L’euro sale sul dollaro, fra Draghi e le tensioni di Trump

Euro vs. dollaro
Euro sale sul dollaro fra Draghi e tensioni Trump
Euro vs. dollaro
Euro sale sul dollaro fra Draghi e tensioni Trump

NEW YORK. – Mario Draghi colomba non convince. E l’euro continua ad apprezzarsi, aggiornando i massimi degli ultimi due anni nei confronti del dollaro. A pesare sul biglietto verde sono le crescenti tensioni a Washington, e il timore degli investitori sull’esito dell’indagini sul Russiagate di Donald Trump che rischia di far naufragare l’agenda pro-crescita promessa dal presidente.

L’incertezza politica americana inizia a farsi sentire anche a Wall Street: dopo la marcia di record in record dall’elezione di Donald Trump, i listini americani perdono slancio con la pausa dei tecnologici che si sono di recente sostituiti alla ‘Trump trade’ come motore di crescita dei listini.

In territorio negativo anche tutte le borse europee, con Milano che perde l’1,1% appesantita dalle banche, nonostante il calo dello spread fra Btp e Bund a 155,3 punti base.
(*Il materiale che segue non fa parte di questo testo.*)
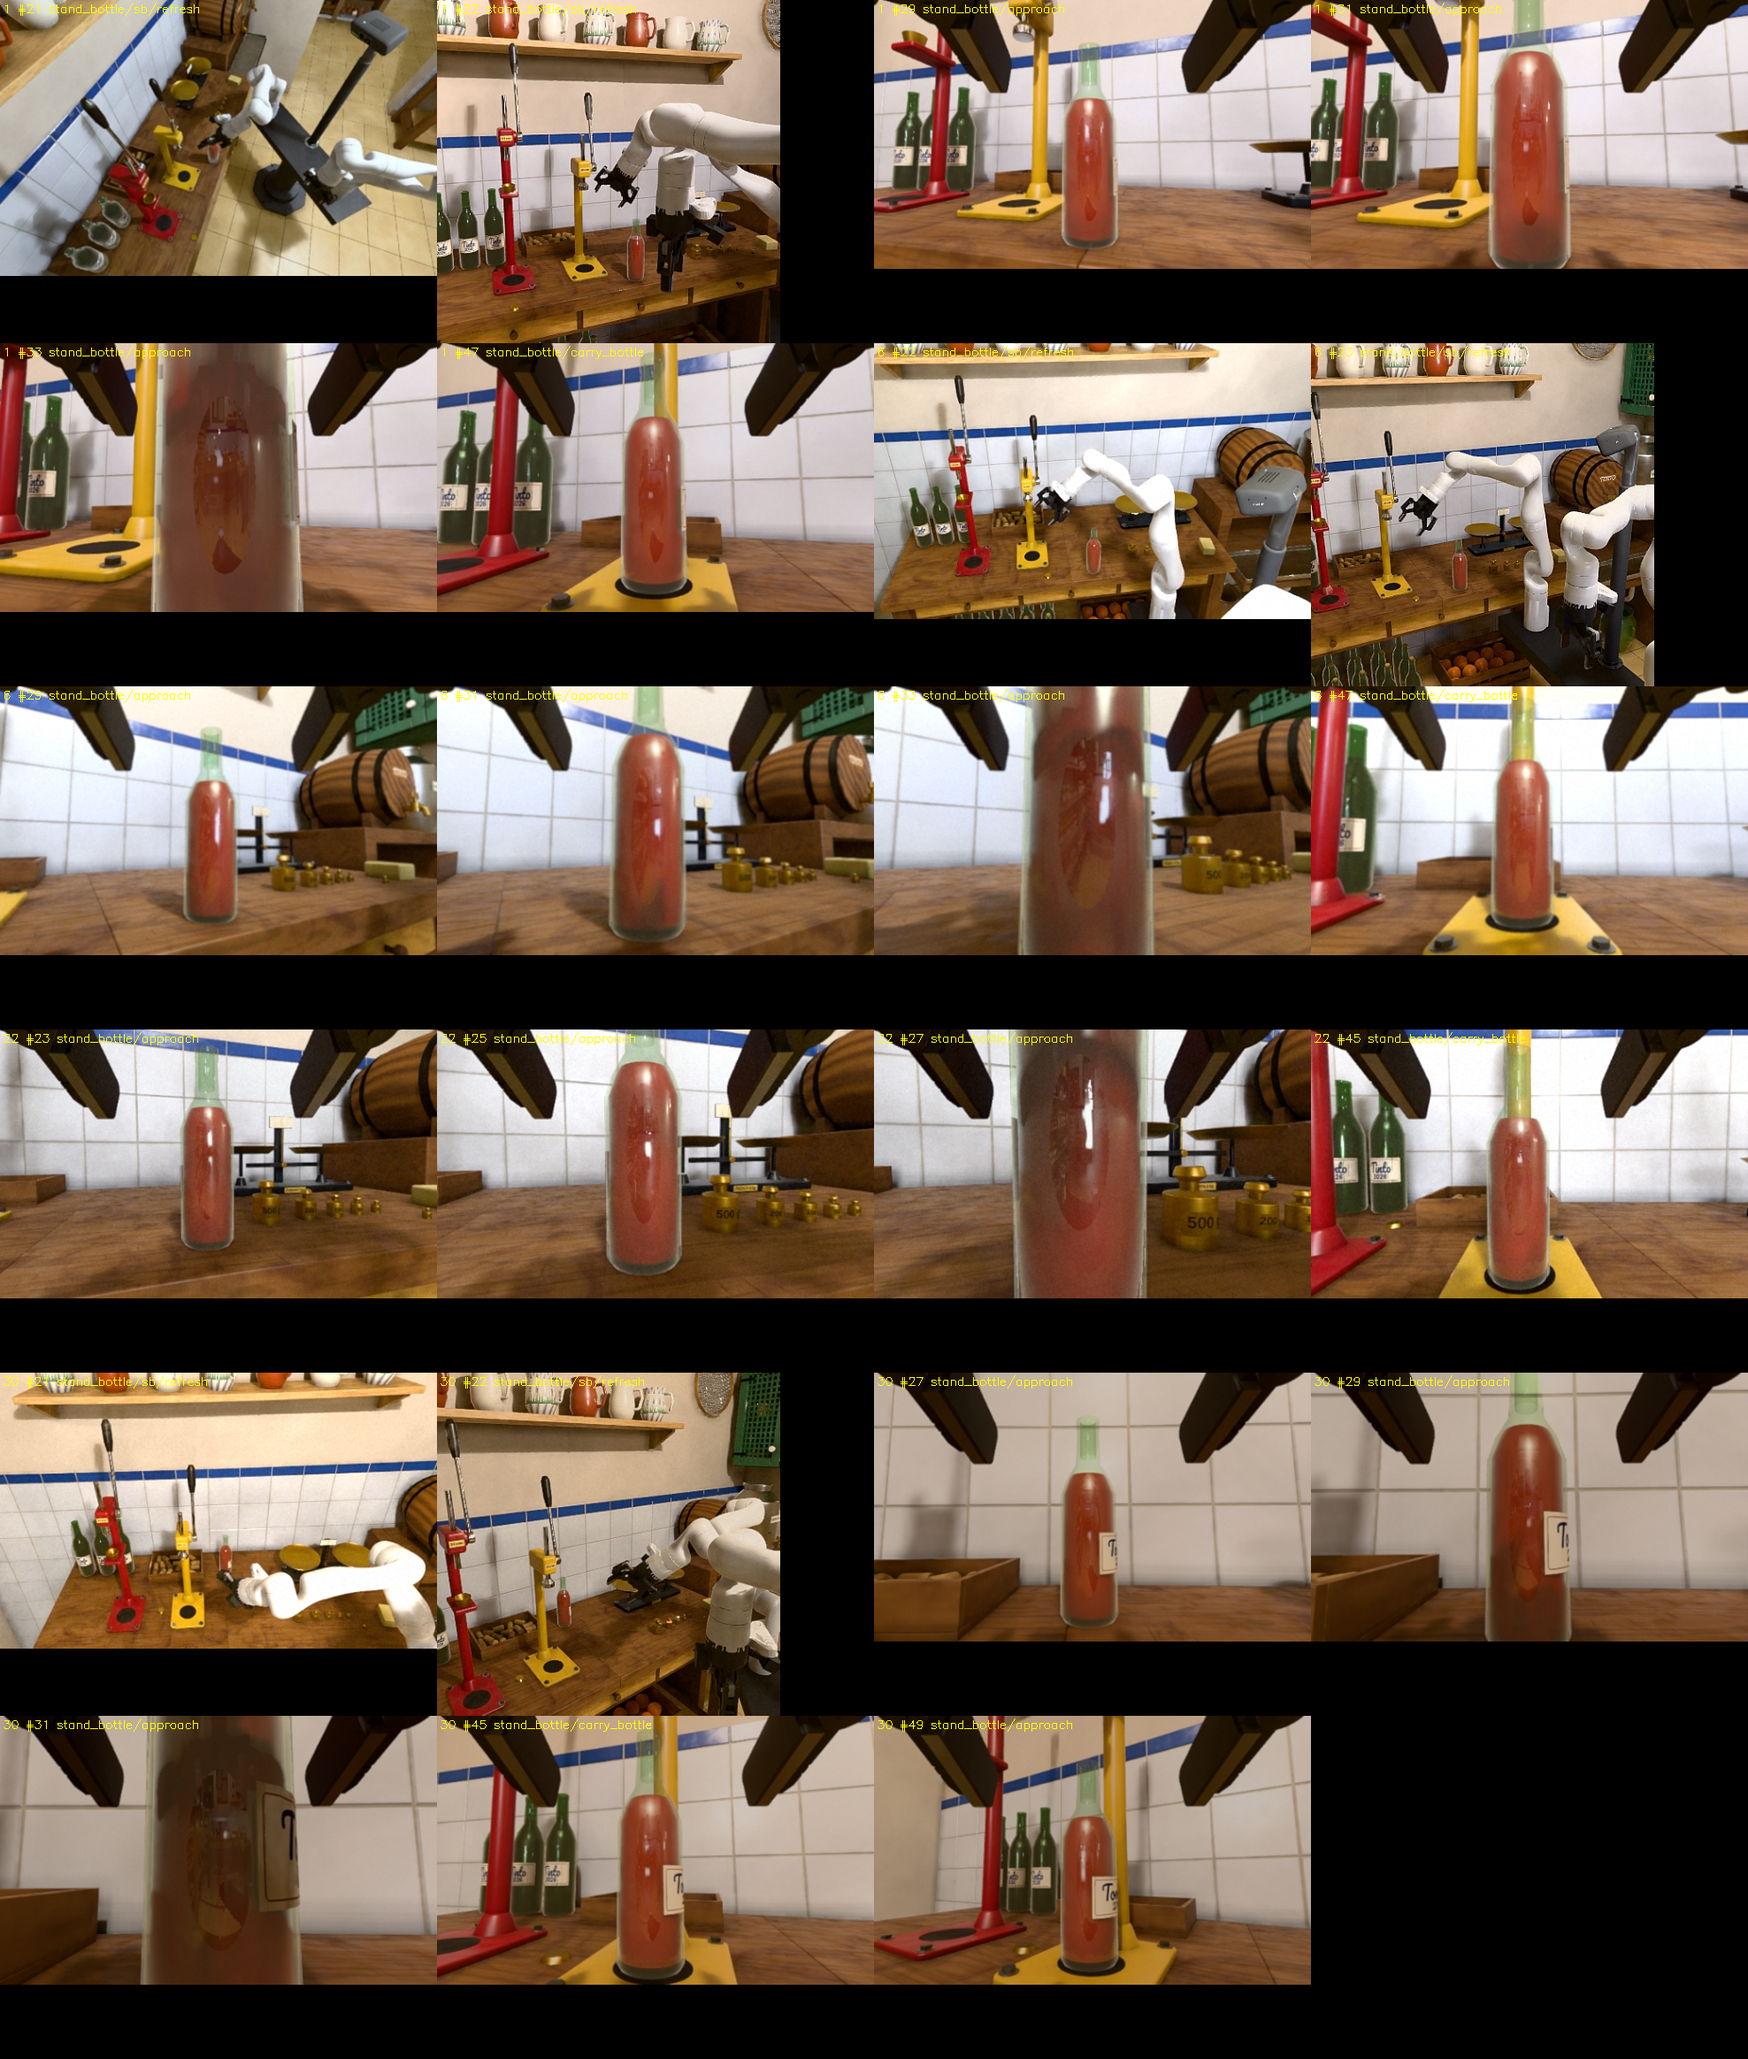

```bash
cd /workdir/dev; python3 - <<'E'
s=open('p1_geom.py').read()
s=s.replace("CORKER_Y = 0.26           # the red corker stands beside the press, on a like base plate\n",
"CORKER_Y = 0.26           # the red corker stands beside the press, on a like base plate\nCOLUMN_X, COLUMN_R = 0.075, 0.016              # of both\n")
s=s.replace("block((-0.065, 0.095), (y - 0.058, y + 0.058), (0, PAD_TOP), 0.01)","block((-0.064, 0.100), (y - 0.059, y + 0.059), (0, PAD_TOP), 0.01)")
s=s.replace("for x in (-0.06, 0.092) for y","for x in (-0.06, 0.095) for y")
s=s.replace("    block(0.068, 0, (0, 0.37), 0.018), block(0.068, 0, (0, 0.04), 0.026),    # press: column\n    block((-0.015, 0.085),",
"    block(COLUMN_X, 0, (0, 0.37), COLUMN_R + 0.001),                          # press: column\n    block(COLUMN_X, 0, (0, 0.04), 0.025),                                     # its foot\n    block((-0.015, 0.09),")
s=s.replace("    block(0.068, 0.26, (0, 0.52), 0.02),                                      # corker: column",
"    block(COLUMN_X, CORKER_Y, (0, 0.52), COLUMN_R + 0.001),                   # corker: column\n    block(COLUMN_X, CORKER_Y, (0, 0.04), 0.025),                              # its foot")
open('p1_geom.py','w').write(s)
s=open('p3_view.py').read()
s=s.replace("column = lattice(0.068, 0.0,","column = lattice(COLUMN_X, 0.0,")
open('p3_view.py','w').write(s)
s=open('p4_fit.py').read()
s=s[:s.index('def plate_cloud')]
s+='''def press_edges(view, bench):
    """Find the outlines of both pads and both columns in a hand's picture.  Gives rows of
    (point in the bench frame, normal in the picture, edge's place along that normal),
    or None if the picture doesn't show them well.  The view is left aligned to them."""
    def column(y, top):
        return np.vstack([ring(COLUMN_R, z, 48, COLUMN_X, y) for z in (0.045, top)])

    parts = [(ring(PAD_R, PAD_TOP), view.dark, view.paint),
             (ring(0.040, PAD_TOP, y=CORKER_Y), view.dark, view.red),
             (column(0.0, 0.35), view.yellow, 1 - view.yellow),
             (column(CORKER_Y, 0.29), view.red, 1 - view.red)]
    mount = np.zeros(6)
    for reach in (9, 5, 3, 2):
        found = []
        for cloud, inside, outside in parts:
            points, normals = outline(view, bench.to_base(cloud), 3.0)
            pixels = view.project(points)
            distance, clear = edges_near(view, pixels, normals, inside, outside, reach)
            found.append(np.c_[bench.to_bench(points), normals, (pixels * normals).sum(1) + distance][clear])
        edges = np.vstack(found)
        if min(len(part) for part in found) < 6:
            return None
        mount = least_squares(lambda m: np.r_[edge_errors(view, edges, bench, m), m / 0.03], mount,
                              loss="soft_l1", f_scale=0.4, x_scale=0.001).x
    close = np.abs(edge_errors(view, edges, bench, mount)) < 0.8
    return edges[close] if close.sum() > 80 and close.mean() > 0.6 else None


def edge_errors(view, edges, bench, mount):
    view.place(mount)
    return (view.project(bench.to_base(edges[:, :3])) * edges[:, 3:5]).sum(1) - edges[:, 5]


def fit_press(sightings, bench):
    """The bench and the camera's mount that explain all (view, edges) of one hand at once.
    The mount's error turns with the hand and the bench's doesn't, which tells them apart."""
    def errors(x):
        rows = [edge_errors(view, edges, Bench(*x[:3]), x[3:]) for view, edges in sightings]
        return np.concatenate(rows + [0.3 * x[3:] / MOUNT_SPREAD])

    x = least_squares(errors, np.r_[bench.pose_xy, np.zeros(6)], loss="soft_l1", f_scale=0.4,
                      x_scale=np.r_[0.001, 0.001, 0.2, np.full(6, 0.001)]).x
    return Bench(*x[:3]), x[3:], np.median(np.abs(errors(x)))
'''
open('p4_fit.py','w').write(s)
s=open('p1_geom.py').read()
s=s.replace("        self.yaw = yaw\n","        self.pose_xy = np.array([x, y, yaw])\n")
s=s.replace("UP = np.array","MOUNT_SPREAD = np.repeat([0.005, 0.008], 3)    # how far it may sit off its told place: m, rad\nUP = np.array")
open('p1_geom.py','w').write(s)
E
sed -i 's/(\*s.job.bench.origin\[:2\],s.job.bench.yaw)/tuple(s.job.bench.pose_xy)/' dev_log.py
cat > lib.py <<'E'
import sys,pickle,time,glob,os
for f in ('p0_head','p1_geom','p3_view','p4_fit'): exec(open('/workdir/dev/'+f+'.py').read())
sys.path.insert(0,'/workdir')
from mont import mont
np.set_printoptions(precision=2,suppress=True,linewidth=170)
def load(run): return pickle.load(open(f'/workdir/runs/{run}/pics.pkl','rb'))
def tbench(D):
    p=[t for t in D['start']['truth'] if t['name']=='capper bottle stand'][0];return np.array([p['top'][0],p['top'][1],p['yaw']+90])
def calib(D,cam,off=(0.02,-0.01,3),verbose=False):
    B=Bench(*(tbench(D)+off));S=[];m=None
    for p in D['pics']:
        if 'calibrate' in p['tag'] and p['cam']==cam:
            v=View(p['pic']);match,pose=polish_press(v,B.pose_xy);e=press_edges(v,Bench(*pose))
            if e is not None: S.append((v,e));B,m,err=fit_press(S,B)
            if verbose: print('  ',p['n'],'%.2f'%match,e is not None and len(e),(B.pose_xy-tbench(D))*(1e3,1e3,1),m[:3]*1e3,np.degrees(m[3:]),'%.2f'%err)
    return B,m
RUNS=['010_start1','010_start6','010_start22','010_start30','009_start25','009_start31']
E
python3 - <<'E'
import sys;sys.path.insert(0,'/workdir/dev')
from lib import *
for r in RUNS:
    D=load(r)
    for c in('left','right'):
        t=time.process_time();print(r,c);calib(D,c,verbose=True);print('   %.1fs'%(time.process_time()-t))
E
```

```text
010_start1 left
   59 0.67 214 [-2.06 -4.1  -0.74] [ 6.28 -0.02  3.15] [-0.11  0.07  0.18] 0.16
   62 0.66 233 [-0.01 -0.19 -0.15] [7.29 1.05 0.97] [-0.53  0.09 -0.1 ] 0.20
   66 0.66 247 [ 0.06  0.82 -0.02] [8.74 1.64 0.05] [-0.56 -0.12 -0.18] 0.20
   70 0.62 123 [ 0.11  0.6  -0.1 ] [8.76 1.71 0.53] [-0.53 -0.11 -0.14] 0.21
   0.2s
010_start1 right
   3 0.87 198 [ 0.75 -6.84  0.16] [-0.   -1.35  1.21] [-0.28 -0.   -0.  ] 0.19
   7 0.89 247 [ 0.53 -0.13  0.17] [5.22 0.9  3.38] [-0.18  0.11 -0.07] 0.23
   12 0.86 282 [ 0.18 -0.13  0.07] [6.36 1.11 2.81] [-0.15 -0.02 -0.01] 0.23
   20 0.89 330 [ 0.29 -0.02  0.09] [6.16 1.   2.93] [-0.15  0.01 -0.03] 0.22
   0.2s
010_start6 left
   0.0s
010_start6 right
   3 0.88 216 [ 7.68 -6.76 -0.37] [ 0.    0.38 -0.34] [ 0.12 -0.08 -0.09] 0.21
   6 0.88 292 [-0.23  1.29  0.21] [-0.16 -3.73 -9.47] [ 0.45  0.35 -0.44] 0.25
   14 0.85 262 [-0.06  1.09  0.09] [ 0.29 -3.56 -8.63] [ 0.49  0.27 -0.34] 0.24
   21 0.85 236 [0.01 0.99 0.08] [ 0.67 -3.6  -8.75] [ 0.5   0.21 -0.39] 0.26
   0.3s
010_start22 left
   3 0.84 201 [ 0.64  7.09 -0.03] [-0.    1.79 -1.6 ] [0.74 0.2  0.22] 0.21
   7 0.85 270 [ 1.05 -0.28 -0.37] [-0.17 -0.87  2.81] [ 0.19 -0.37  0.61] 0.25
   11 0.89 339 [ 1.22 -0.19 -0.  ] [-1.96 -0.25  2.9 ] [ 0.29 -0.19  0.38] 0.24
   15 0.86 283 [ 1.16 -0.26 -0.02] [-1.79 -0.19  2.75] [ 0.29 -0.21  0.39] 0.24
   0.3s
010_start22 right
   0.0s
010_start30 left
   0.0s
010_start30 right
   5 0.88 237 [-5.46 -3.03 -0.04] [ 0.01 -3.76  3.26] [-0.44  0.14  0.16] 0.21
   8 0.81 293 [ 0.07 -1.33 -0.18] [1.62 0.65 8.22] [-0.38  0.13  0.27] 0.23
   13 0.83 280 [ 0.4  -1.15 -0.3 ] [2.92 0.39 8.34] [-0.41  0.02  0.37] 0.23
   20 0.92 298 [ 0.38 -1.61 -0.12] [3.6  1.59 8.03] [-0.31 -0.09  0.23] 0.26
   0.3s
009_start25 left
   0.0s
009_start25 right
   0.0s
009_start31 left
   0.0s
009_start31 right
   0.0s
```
Piazza Affari, cosi’ come le altre borse europee, risente del caro-euro che ha innescato un’ondata di vendite sui listini.

Le parole del presidente della Bce non sono riuscite a calmare gli investitori sui timori di un tapering a breve dato il buon andamento dell’economia dell’area euro. Draghi ha certificato la “ripresa robusta”, ma ha rassicurato sul fatto che non c’è ancora alcuna data per iniziare a rivedere il quantitative easing. Parole cadute nel vuoto come mostrato dall’euro, salito fino a 1,1677 dollari, ai massimi dall’agosto 2015.

La volata dell’euro coincide con il calo dei rendimenti dei bond dei paesi periferici dell’area euro, con quello dei titoli a 10 anni dell’Italia calato questa settimana di 22 punti e quello della Spagna di 20 punti. Buone notizie dal punto di vista economico arrivano anche dalla Grecia, per la quale l’agenzia Standard & Poor’s ha confermato il rating B- alzando l’outlook a positivo da stabile.

Il Fmi ha approvato “in linea di principio” un prestito da 1,6 miliardi di euro per Atene. Un via libera preliminare che, comunque, non spiana la strada a un’immediata una nuova iniezione di liquidità per la Grecia: in base all’accordo raggiunto lo scorso mese infatti il Fmi non contribuirà con fondi fino a che i creditori europei non si accorderanno su una maggiore riduzione del debito.

E il direttore generale del Fondo, Christine Lagarde, su questo è chiara: la Grecia ha bisogno di un’ulteriore riduzione del debito da parte dei suoi partner europei: “mi aspetto un accordo a breve fra la Grecia e i suoi partner europei per ripristinare la sostenibilità del debito”.